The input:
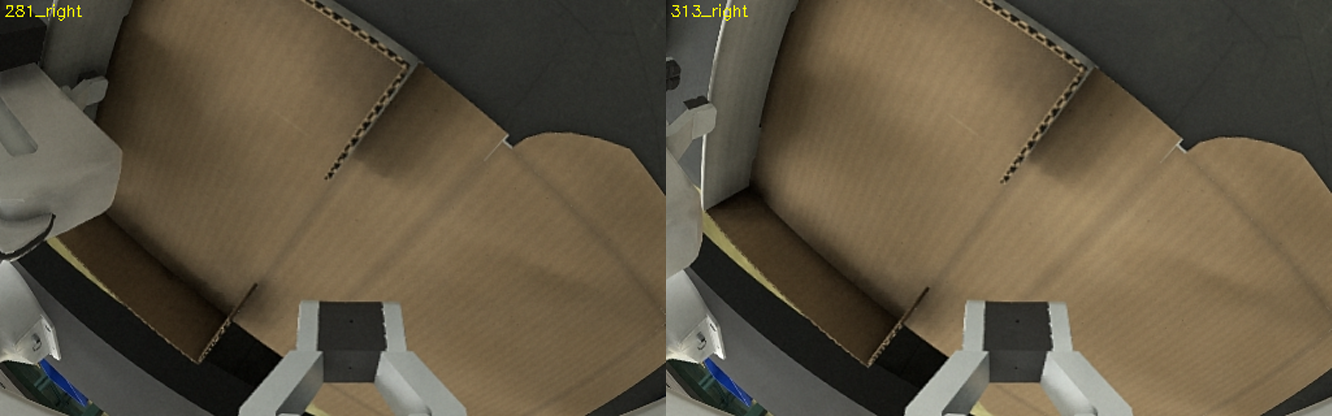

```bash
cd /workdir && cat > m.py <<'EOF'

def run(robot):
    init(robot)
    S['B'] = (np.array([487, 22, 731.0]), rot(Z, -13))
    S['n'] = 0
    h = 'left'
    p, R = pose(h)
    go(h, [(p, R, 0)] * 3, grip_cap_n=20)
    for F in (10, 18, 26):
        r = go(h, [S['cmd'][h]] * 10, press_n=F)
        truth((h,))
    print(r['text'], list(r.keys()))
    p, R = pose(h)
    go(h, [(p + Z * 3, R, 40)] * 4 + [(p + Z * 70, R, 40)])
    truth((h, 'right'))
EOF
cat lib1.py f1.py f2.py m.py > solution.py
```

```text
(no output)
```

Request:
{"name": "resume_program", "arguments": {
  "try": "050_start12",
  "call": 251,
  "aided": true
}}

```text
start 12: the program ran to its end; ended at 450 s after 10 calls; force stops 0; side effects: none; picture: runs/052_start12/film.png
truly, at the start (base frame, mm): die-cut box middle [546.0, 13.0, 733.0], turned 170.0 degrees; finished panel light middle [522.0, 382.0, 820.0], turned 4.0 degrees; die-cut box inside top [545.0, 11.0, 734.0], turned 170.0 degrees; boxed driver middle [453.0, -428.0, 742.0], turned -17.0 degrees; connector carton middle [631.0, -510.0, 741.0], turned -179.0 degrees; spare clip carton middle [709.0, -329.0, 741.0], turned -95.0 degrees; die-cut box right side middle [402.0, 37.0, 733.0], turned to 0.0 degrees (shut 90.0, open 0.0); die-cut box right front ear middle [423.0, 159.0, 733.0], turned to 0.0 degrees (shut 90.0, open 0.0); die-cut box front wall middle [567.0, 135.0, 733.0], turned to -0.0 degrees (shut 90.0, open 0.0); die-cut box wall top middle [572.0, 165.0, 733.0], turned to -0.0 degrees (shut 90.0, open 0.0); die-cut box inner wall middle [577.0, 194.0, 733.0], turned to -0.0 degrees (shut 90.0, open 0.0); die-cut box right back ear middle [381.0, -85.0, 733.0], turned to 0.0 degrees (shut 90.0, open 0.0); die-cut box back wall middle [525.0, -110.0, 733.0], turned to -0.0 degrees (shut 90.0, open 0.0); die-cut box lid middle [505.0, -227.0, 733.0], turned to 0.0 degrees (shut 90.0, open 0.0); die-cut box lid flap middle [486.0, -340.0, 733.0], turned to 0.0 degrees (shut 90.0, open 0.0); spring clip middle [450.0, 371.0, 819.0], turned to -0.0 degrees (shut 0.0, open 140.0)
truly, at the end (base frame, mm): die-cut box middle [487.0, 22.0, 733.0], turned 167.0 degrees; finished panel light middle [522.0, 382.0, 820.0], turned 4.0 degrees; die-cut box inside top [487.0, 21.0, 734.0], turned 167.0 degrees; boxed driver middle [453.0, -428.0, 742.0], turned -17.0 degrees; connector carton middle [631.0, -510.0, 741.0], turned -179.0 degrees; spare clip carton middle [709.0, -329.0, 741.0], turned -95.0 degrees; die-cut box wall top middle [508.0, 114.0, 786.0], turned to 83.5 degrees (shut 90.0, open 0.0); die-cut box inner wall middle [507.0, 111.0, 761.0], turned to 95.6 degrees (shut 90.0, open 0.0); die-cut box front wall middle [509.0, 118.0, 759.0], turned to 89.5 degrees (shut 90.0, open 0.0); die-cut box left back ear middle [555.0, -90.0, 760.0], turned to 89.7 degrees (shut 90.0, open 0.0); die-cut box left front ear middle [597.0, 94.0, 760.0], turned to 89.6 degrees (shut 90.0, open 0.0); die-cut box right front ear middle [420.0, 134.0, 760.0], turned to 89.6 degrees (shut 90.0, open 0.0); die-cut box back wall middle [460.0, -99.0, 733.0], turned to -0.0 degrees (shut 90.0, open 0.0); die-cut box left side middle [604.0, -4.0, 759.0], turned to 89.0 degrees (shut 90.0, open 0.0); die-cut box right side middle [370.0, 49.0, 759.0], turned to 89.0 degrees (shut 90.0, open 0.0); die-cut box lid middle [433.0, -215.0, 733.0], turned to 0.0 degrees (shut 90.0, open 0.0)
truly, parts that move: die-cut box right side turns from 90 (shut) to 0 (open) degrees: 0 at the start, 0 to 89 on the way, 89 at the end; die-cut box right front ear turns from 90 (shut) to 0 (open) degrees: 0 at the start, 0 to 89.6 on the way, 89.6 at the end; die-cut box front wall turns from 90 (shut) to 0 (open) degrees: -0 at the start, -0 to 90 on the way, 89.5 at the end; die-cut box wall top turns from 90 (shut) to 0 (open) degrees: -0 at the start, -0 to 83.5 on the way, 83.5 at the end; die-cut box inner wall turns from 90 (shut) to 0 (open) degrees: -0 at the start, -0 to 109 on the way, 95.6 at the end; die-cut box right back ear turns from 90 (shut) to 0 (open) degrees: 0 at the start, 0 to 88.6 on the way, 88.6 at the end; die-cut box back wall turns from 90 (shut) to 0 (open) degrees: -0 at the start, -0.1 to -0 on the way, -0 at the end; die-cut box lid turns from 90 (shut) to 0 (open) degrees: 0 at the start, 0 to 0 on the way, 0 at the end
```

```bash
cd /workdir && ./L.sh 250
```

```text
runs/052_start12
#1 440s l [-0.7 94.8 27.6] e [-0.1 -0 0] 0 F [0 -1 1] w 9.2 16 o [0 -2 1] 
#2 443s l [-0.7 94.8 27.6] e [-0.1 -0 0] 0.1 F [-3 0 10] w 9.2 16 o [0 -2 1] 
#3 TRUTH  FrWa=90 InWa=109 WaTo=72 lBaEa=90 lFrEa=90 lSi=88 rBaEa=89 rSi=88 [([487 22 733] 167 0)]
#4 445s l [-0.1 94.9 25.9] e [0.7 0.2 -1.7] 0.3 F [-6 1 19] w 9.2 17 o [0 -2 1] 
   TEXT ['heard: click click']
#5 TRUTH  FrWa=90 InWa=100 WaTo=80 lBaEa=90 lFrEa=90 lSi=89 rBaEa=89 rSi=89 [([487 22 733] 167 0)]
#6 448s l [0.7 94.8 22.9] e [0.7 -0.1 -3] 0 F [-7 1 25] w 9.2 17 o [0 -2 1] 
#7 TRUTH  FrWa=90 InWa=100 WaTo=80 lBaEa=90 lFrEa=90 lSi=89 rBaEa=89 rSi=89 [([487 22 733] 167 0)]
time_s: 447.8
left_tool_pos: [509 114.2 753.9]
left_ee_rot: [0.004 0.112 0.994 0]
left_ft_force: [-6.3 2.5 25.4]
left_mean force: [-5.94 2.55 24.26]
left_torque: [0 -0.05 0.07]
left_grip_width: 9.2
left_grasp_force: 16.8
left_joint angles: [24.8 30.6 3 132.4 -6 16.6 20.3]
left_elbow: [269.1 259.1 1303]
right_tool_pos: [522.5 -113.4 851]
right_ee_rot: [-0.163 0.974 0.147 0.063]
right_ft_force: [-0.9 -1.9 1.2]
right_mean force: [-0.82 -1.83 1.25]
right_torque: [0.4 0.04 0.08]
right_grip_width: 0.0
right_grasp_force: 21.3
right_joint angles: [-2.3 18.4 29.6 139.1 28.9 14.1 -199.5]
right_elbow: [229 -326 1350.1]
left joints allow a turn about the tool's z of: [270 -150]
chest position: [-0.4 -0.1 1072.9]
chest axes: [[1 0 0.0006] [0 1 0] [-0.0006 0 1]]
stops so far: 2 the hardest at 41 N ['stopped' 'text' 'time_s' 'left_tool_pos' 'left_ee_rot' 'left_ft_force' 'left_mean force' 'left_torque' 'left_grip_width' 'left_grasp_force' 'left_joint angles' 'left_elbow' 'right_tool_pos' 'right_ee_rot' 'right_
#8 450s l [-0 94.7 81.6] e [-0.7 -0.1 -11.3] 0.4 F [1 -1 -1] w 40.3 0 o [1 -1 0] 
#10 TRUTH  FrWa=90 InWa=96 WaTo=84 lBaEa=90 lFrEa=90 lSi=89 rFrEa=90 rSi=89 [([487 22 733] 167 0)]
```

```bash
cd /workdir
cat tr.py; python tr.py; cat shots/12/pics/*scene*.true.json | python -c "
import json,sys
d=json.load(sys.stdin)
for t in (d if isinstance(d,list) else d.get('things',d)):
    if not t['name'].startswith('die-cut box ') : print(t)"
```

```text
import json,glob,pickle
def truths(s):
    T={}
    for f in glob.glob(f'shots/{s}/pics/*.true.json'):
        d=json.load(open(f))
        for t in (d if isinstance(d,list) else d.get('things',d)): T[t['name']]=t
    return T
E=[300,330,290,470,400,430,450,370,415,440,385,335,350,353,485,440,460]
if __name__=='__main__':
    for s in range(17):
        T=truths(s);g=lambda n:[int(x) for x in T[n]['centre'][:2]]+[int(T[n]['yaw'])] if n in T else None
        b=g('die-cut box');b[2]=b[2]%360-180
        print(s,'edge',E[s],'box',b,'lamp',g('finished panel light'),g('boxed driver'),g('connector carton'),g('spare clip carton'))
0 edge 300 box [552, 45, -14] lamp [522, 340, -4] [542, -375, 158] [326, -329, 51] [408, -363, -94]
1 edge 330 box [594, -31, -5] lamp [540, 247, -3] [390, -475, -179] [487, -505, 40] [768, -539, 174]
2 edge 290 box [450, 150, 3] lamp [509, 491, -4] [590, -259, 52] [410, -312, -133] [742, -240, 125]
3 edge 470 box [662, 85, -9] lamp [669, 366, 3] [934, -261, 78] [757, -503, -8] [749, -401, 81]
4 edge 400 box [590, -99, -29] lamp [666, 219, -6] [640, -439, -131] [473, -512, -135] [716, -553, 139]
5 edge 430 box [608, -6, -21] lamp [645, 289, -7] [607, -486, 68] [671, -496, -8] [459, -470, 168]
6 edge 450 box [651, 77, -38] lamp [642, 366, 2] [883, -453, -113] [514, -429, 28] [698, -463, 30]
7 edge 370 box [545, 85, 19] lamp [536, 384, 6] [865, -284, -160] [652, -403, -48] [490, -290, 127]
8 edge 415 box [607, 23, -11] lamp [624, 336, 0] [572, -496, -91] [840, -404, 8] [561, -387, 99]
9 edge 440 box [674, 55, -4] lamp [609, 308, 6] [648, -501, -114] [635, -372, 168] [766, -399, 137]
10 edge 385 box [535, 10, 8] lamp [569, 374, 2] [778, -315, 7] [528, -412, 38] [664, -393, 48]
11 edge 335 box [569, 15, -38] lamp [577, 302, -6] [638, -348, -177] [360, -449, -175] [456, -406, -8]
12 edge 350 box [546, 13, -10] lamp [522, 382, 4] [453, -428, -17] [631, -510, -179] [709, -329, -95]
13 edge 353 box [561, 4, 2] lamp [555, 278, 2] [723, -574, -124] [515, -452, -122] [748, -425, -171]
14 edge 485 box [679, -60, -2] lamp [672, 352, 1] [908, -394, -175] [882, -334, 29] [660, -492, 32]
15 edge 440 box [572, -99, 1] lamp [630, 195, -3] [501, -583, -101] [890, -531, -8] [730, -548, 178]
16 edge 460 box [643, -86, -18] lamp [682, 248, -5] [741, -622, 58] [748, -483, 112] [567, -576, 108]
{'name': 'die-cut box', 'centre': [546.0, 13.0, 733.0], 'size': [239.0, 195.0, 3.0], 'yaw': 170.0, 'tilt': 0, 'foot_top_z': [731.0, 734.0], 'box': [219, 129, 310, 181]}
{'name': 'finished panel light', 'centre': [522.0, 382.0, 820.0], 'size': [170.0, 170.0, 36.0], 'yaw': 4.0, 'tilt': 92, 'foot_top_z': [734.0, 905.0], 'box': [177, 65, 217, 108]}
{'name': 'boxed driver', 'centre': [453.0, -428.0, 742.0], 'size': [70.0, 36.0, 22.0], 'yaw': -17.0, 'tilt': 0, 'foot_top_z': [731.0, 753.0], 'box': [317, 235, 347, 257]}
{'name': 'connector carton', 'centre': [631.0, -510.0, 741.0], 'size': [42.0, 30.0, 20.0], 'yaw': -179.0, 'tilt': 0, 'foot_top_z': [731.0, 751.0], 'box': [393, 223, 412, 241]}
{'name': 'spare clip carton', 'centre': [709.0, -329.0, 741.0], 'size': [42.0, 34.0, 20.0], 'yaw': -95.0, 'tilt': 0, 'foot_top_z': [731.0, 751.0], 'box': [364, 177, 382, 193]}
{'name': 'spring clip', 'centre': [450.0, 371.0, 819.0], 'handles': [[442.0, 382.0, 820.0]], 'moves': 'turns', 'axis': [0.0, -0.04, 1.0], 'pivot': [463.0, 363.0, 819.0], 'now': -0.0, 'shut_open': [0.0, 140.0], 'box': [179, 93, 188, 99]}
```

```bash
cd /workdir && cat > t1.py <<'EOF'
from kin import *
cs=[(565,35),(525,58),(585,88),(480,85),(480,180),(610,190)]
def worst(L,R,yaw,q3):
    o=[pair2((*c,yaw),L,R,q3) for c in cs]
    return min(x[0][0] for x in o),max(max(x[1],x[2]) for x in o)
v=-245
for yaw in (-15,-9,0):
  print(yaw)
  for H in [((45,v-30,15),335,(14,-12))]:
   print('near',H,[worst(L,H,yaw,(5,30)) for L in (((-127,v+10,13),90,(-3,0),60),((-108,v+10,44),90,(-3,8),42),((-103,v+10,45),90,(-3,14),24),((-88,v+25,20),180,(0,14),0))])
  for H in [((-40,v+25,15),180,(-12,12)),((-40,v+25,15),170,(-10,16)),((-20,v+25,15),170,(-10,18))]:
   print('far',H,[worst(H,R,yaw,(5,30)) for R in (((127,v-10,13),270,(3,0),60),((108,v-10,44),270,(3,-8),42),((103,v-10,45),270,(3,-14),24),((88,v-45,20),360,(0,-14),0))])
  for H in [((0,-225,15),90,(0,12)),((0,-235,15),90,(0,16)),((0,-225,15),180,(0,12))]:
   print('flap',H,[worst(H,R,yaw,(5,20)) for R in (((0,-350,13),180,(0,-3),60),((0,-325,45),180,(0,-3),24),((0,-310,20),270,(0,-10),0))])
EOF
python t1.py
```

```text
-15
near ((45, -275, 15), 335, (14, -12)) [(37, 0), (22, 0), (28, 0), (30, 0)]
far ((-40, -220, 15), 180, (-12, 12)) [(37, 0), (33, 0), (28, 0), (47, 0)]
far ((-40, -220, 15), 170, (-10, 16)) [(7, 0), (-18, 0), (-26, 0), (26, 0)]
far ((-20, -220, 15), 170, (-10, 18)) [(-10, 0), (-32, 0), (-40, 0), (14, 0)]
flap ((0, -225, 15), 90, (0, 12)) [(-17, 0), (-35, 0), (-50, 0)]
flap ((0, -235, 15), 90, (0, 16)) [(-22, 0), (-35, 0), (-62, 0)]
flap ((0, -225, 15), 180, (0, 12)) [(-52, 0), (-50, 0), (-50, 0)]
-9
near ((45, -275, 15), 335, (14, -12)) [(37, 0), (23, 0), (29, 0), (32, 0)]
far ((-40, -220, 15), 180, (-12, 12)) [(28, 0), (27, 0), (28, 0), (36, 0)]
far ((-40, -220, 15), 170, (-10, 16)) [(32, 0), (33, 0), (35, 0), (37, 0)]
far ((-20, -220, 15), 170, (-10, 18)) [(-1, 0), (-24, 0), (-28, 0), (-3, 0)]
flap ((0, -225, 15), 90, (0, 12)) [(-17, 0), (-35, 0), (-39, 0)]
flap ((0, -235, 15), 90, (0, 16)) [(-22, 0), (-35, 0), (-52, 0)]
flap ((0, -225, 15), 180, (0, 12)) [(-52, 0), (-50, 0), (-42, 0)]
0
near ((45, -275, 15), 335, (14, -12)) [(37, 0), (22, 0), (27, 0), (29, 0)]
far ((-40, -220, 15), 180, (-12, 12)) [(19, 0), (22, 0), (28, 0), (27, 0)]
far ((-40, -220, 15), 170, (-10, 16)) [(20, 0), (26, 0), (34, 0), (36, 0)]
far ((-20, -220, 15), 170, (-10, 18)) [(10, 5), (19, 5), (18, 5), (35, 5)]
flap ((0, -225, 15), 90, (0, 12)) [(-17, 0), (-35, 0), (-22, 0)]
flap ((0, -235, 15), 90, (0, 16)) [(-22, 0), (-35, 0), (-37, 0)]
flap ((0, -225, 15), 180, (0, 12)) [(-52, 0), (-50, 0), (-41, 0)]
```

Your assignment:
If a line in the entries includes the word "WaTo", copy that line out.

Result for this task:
#3 TRUTH  FrWa=90 InWa=109 WaTo=72 lBaEa=90 lFrEa=90 lSi=88 rBaEa=89 rSi=88 [([487 22 733] 167 0)]
#5 TRUTH  FrWa=90 InWa=100 WaTo=80 lBaEa=90 lFrEa=90 lSi=89 rBaEa=89 rSi=89 [([487 22 733] 167 0)]
#7 TRUTH  FrWa=90 InWa=100 WaTo=80 lBaEa=90 lFrEa=90 lSi=89 rBaEa=89 rSi=89 [([487 22 733] 167 0)]
#10 TRUTH  FrWa=90 InWa=96 WaTo=84 lBaEa=90 lFrEa=90 lSi=89 rFrEa=90 rSi=89 [([487 22 733] 167 0)]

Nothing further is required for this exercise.